From the birth of democracy in antiquity, it has been true that those with property will only concede fundamental rights to those without property when they fear for the very survival of their own privileges. “If there is no struggle,” as Frederick Douglass said in 1857, “there is no progress….Power concedes nothing without a demand. It never did and it never will….If we ever get free from the oppressions and wrongs heaped upon us, we must pay for their removal. We must do this by labor, by suffering, by sacrifice, and if needs be, by our lives and the lives of others.”17 People arrive at more radical, revolutionary positions through concrete struggle.
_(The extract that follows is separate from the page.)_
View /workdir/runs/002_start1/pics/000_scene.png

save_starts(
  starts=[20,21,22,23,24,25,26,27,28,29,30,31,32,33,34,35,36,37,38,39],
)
The unwillingness, so common among U.S. progressives, to embrace a critique of capitalism, to take it to its radical conclusions, including the necessity of a serious class struggle, has another unfortunate political consequence. It opens the door to phony right-wing populist movements seizing the mantle of “radical” opposition to the status quo. With the economic system off-limits to criticism (even invisible in its main power dimensions), attention necessarily gravitates to government as the root of all evil. The state must therefore be the source of the peoples’ problems; and indeed, it seems very seldom to operate in their real interests. It is the state, after all, that imposes taxes that seem to provide ordinary people few benefits; runs deficits, the burden of which falls disproportionately on those who gain the least; and controls the military and police. In today’s Tea Party ideology, engineered principally by the right, capital is deemed natural, while the state is unnatural—imposed from without on those who would otherwise be free. The social crisis is then seen as a crisis of too much government, too much interference by state interests in the natural order of things. Capitalism is treated as an elemental force, like the wind and tides, or a mere byproduct of human nature. The reality of power in today’s society is hidden behind the mist generated by this false “naturalism.”
The underlying principle, therefore, is clear: progressives need a fundamental critique of capitalism and an open discussion about the possible advantages of socialism—even to attempt major reforms within capitalism. And when they begin that critique, we believe, most progressives and most Americans will come to the conclusion that C.B. Macpherson, in his The Life and Times of Liberal Democracy, reached some four decades ago: It is increasingly difficult to reconcile liberal democratic values (much less anything remotely resembling genuine democracy) with today’s monopoly-finance capital. Something has to go. And that is exactly why capitalism is off-limits to honest discussion, and why the constraints placed on public debate in our political culture prevent any real, permanent forward movement.18
We have not forgotten the basic realities of class. We know that most of those self-identified as part of the U.S. liberal-left are very privileged, relative to the larger working population. The liberal-left is heavily entrenched in the professional-managerial stratum, or the upper middle class. Many of them are employed by the state. Theirs is a class reality that ties them in innumerable ways to the system. They may want significant change, but most of the liberal-left is materially linked, in a way that the vast majority of the population is not, to the existing power structure. Nevertheless, there is no imaginable path toward socialism in the United States today, in which a considerable portion of those who currently constitute the “liberal-left” do not play an important role as key initiators and supporters of a general revolt in society.
The current state of U.S. politics might be described as one in which the right has gained more power by moving right. The left needs to gain more power by moving left. If this means increased political polarization, so be it.